土曜日のお楽しみ

 本日の日中は、昨日よりも気温があがったのですが、これから明朝に

かけてまた気温が下がるようであります。22時の気温はマイナス11.7度

で、昨日よりも4度ほど高くなっています。

 寒いので、いつもよりストーブの燃焼目盛りをあげています。それでも

なかなか室温は20度よりあがりません。20度近くもあるのかといわれ

そうでありますが、谷崎潤一郎もいうように、冬の北海道の室温は高いの

であります。

 土曜日はBSで「男はつらいよ」を放送していまして、本日は17作目との

ことです。1977(昭和52)年の作品ということですから、すでに42年も昔

に作られたことになります。これに出演している主だった俳優さんで、現存

している人を見出すのがたいへんになりますが、亡くなってしまった名優

たちが演技を見ることができるのがありがたい。

 本日は宇野重吉太地喜和子岡田嘉子を堪能であります。この映画

が国民的な人気を集めたのがよくわかる一作でした。

 そんなわけで、本日はこの作品の旅先の舞台ともなる兵庫県龍野市に

ゆかりの(もちろん作中で、この町の出身の著名人として紹介されるの

ですが。)詩人、三木露風が竹内勝太郎に発した書簡をのぞいてみること

になりです。(富士正晴さんの労作「竹内勝太郎の形成」に収録されてい

るものからです。)

 三木露風は北海道の渡島当別トラピスト修道院に身を寄せていた

時にも、活発に竹内勝太郎と手紙のやりとりをしていたようです。この本

は、竹内勝太郎さんに宛てられた書簡をまとめて、それに解説をつけた

もので、これには竹内勝太郎さんが発した書簡は収録されていないと

いう不思議な書簡集(?)であります。

 トラピスト修道院から三木が京都市岡崎の竹内勝太郎にあてた手紙

の一部を引用です。大正10年12月3日の日付のもの。

「何しろ何時も真摯な省観をおこたらない君の態度を喜ばずにはゐられ

ない、こちらは雪がふってゐる、併し寒さはそれほどではない、雪は生活

の思想を純にする。」

 「雪は生活の思想を純にする。」というのは、詩的な表現でありますが、

どのように読めばよろしいでしょうね。
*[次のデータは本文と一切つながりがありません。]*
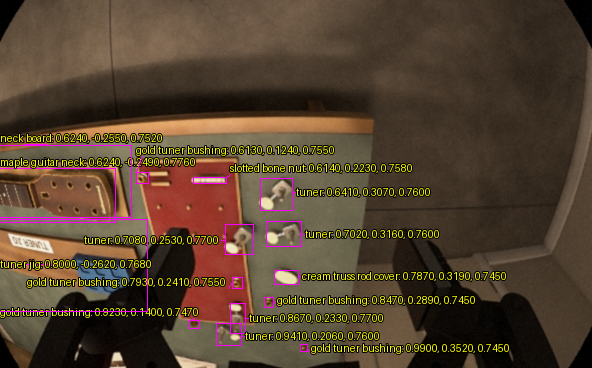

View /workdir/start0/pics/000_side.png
12月3日くらいに降る雪であります

し、寒さはそれほどでもないので、積もるほどではなくて、冬の入り口を

強く感じさせる雪となるのでしょうか。生活を純にするではなく、思想を

純にするのですから、これはトラピストで生活しているということを考えあ

わせると、信仰にかかわる思想ということになるのでしょうか。雪に閉じ込

められる季節になると、それまでの屋外での仕事などがなくなって、その

分、祈りに捧げられる時間を多くもつことができるというようなことかな。